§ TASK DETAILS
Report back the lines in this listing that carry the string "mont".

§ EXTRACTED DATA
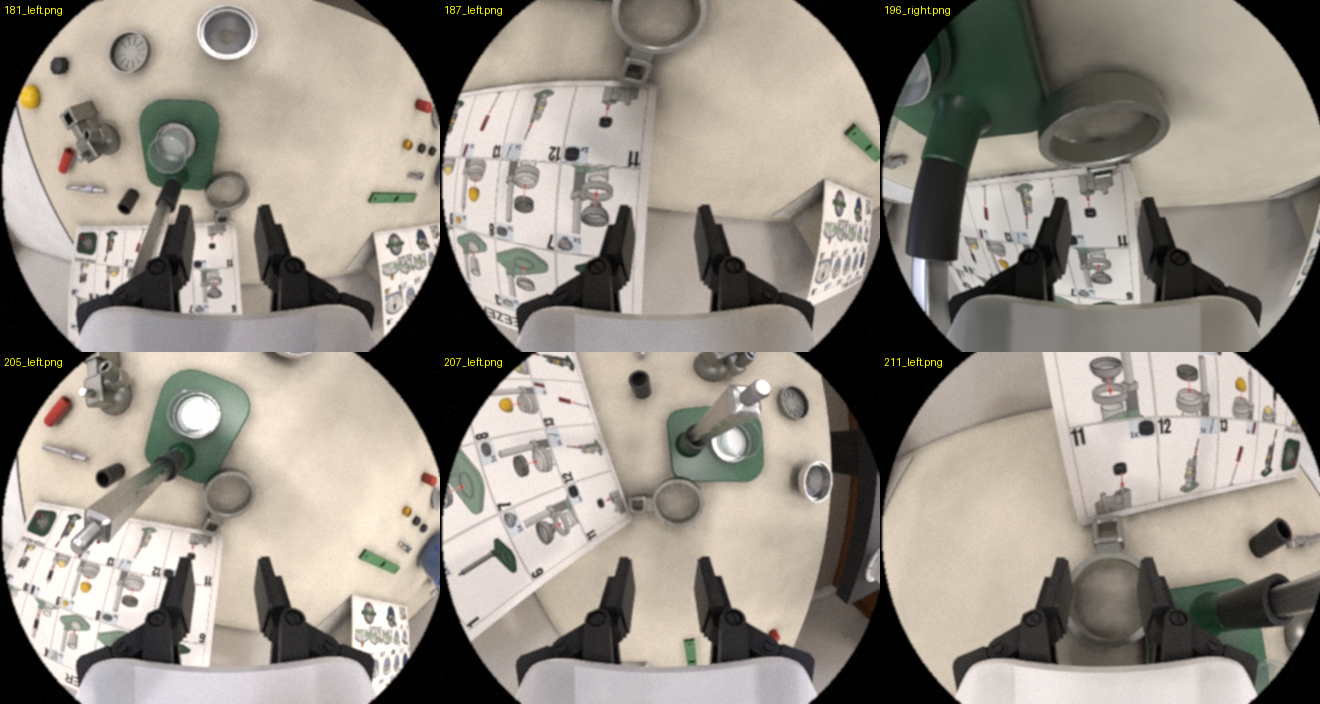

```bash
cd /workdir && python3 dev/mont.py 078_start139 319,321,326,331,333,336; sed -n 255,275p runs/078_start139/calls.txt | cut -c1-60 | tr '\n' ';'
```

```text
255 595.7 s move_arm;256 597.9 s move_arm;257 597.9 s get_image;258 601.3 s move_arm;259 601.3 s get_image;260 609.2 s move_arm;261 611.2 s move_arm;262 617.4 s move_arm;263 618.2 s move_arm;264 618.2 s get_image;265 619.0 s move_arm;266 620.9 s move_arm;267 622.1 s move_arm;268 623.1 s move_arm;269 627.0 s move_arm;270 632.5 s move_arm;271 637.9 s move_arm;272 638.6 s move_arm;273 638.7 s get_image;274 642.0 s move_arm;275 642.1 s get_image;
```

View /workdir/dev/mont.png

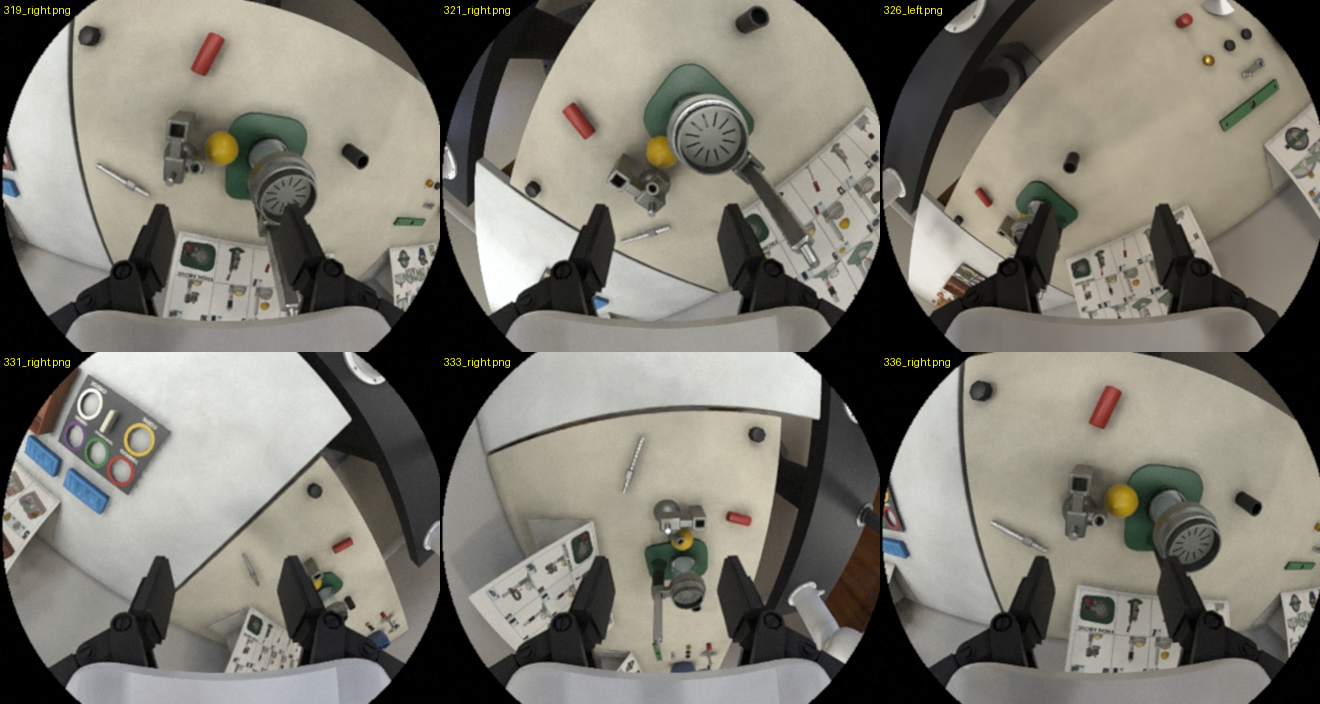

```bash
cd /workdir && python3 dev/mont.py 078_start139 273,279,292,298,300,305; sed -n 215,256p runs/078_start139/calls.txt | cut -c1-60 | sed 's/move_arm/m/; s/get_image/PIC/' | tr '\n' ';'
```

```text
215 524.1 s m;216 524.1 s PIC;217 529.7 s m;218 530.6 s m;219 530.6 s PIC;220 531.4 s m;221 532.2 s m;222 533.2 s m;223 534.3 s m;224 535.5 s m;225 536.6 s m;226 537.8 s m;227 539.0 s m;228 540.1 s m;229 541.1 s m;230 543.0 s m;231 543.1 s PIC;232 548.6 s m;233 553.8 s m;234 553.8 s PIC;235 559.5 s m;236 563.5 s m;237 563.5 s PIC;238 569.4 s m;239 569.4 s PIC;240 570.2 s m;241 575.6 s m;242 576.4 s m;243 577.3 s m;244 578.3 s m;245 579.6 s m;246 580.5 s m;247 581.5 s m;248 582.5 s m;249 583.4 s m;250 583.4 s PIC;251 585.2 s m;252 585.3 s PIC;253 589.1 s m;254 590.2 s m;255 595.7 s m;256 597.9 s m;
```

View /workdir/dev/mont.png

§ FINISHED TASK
cd /workdir && python3 dev/mont.py 078_start139 319,321,326,331,333,336; sed -n 255,275p runs/078_start139/calls.txt | cut -c1-60 | tr '\n' ';'
View /workdir/dev/mont.png
cd /workdir && python3 dev/mont.py 078_start139 273,279,292,298,300,305; sed -n 215,256p runs/078_start139/calls.txt | cut -c1-60 | sed 's/move_arm/m/; s/get_image/PIC/' | tr '\n' ';'
View /workdir/dev/mont.png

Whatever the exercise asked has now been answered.